Olmstead glanced at her with what looked like scorn poorly masked by kindliness. "Even after exposing one of them, are you still blind to the fact that the Service makes such heinous blunders?"
"No, and I'm not blind to the fact that that's really Sabium up there either, the way you seem to be. Which gives the locals some excuse for being a little less restrained than usual, wouldn't you say?"
Olmstead, for once, said nothing at all, though his mouth silently opened and closed several times. The rest of the group from the Hanno made up for him; as they exclaimed and pointed, they were suddenly noisier than the natives around them.
Stavros had been paying more attention to the crowd than to what was going on up on the platform. Nowhere in any of the data on Bilbeis IV had he seen mention of a ceremony where so many priests mingled with the laity. He had been wondering why they were there until Magda's words made him stand on tiptoe and stare toward the platform again. He had never heard of the goddess's coming out of the Holy City, either. The priests had to be guards, to make sure nothing went wrong.
Someone took him by the right elbow: a priest, he saw as he turned in surprise. "What are you doing?" he asked. He had a moment of pleasure and pride: he got his grammar straight, and his voice did not squeak.
"You will come with us, please," the priest replied. To emphasize her words, another priest, this one a man, seized Stavros's other arm. He tried to shake free and could not.
As he struggled, he saw that all the Terrans had been netted with similar efficiency. No one else had been disturbed. No wonder Sabium's clergy were out in such force, he thought as the priests hustled him along. Finding out why too late seemed worse than never learning at all.
Magda, he saw, was going along quietly and without resistance. He remembered she had been taken by the clergy before. He managed to steer his way close to her and muttered his aphorism.
"Finding out too late, eh?" she echoed with a sardonic grin. "If you could come up with a better epigram for this whole bloody planet, I don't know what it'd be."
XI
Paulina Koch punched execute. She would not have minded implementing the command on the investigators who still peered at the Service like so many scavengers making sure the carcass they were going to eat was really dead. Hitting a computer button seemed a poor second best.
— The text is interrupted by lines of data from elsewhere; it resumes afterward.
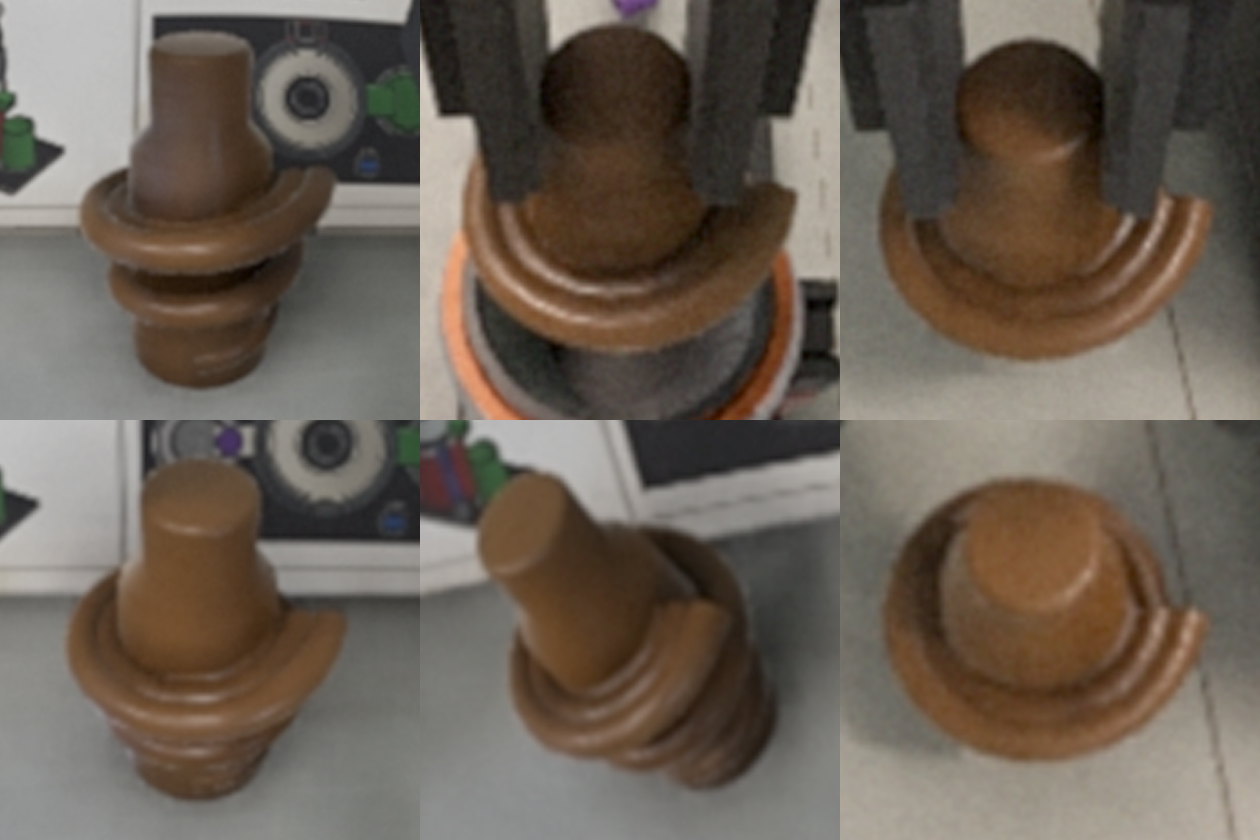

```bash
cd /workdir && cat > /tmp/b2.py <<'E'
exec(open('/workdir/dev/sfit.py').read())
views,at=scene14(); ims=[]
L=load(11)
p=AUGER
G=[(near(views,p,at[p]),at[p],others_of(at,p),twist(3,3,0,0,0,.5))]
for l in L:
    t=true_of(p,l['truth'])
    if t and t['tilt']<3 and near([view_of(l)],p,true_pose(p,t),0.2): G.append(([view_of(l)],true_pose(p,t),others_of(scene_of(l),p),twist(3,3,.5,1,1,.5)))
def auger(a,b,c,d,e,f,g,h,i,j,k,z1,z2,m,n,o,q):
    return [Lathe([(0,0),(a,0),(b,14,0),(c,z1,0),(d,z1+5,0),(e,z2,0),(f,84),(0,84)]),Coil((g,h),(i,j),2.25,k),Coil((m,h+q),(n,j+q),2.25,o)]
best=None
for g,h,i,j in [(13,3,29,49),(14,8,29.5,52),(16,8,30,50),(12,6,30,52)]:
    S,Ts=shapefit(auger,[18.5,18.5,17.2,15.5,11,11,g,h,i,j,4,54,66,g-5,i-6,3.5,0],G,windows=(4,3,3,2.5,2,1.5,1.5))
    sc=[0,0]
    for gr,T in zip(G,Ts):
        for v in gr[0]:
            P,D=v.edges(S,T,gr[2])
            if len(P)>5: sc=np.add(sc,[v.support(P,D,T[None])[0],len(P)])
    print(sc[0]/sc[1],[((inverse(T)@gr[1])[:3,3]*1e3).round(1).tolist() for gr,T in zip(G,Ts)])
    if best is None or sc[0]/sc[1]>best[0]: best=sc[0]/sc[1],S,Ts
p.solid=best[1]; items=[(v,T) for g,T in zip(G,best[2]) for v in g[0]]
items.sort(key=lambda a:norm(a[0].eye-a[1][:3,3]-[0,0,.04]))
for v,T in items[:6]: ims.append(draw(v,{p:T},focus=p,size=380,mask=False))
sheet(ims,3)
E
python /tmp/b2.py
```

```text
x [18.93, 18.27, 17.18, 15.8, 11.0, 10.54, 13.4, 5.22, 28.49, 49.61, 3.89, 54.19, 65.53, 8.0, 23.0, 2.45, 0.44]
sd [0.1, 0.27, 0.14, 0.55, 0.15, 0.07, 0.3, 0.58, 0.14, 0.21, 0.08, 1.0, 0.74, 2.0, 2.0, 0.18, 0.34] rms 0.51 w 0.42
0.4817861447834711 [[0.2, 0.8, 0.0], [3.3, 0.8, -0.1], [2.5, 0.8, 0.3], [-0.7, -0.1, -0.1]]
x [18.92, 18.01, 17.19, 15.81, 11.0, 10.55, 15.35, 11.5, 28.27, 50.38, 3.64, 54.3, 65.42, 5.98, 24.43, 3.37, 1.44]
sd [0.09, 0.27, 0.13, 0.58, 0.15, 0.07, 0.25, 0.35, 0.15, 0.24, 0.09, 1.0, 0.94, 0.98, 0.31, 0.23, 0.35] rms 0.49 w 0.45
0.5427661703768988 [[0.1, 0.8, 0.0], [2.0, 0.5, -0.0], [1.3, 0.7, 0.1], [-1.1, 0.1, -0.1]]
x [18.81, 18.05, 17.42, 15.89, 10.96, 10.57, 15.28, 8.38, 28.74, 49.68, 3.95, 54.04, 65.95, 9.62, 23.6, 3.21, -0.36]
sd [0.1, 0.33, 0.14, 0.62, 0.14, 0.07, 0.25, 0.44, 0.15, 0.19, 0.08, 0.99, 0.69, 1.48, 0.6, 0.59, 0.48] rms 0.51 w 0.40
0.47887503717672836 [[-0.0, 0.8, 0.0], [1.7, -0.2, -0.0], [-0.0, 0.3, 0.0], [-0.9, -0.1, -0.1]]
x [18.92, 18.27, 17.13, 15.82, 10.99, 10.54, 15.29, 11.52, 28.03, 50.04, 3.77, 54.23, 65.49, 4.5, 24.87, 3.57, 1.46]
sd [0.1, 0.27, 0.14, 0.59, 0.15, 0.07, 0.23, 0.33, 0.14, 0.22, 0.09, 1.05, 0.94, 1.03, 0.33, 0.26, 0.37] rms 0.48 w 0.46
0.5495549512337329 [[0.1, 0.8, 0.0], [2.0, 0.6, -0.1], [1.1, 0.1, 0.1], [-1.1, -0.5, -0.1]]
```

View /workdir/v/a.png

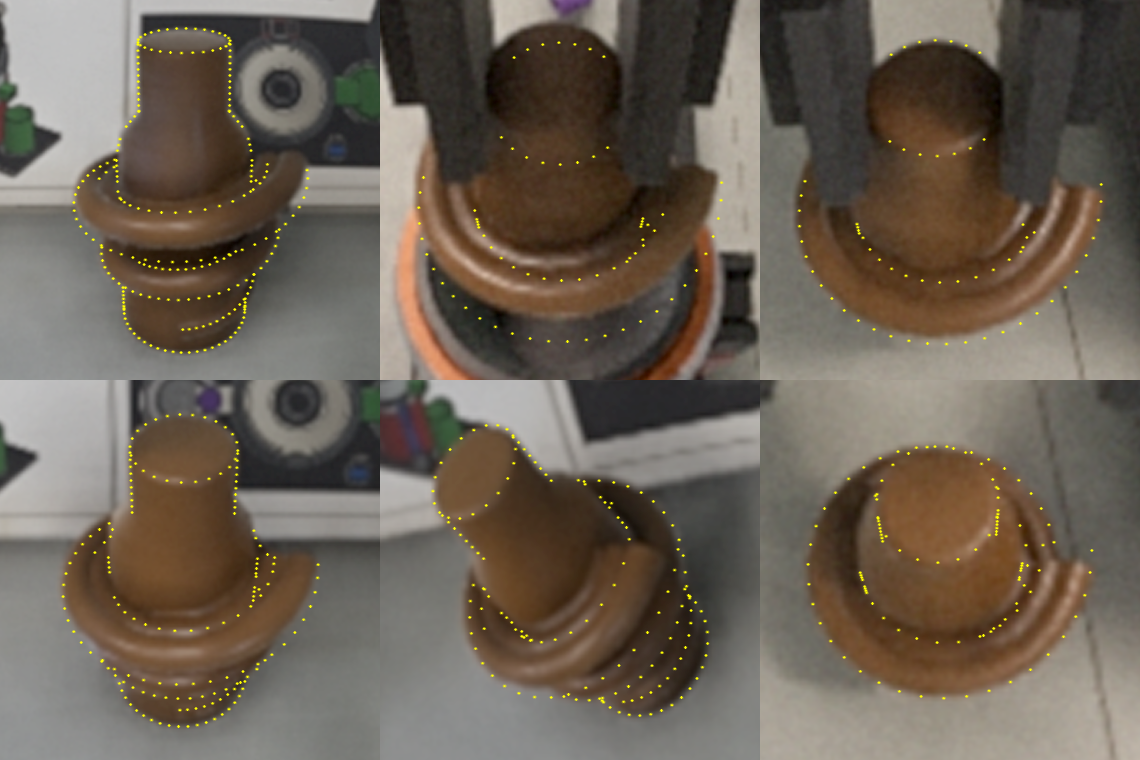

If this program runs, though, she thought, it may combine the literal and symbolic. She had thought that before, more than once, and been disappointed each time. Roupen Hovannis was even better than she had figured at covering his tracks.
The Chairman waited. Every time she had tried it before, her only reward had been a blank screen. Seconds stretched, but whether in the computer's circuits or only in her own mind she did not know. No matter how she armored herself against them, she was not immune to anticipation or hope.
Surely now, she told herself, things were taking longer to develop than they had before. . . . The screen lit. Paulina Koch nodded once in satisfaction. Hovannis had been clever, but not clever enough. Now that she had access to one of his files, the rest would yield more easily.
Then she began to examine what the External Affairs Director had stowed away for stormy times. Her pleasure gave way to cold anger. A copy of the Jêng Ho's report on Bilbeis IV, complete with the original, suppressed FSY date—Hovannis hadn't wasted any time taking his own precautions, had he? Recordings of several conversations between the two of them. She listened to a few moments of each of them and frowned. Taken all together, they were even more damning than she remembered. Others were not in this file and had to be stored elsewhere.
She began the process of scrubbing the file—carefully, carefully, so that no trace it had ever existed was left behind. At last she knew she had done a proper job. And even while she was deleting that first dangerous chunk of information, her program, like a killer fish scenting blood in the water, had latched on to another. That one, she saw when she could look up from what she was doing, lurked in a completely different index. Clever, Roupen, she thought, but not clever enough.
She wondered how Hovannis was doing in the field. Now that his little data collection was being neutralized, an unfortunate accident might be much the tidiest thing that could happen to him. Had she been certain of breaking his codes, she would have arranged for one.
She still had hope. Hovannis was ruthless and able but, like herself, had risen though the Survey Service central bureaucracy. He had never been out on his own on a primitive planet. Any small mistake, Paulina Koch thought, could easily be his last.
* * *
"We apologize for the indignity to your persons," one of the priests told the people from the Hanno. She had said it at least a dozen times. She even sounded sincere.
"Give us back our clothes and gear, then," Pierre Bochy shouted. Other Terran voices echoed him. Once inside the temple, the priests had stripped the study team and confiscated everything they were carrying. A few people fought back and got lumps for their troubles. As Magda had already found out, the priesthood of the eternal goddess knew some decidedly unprimitive combat tricks.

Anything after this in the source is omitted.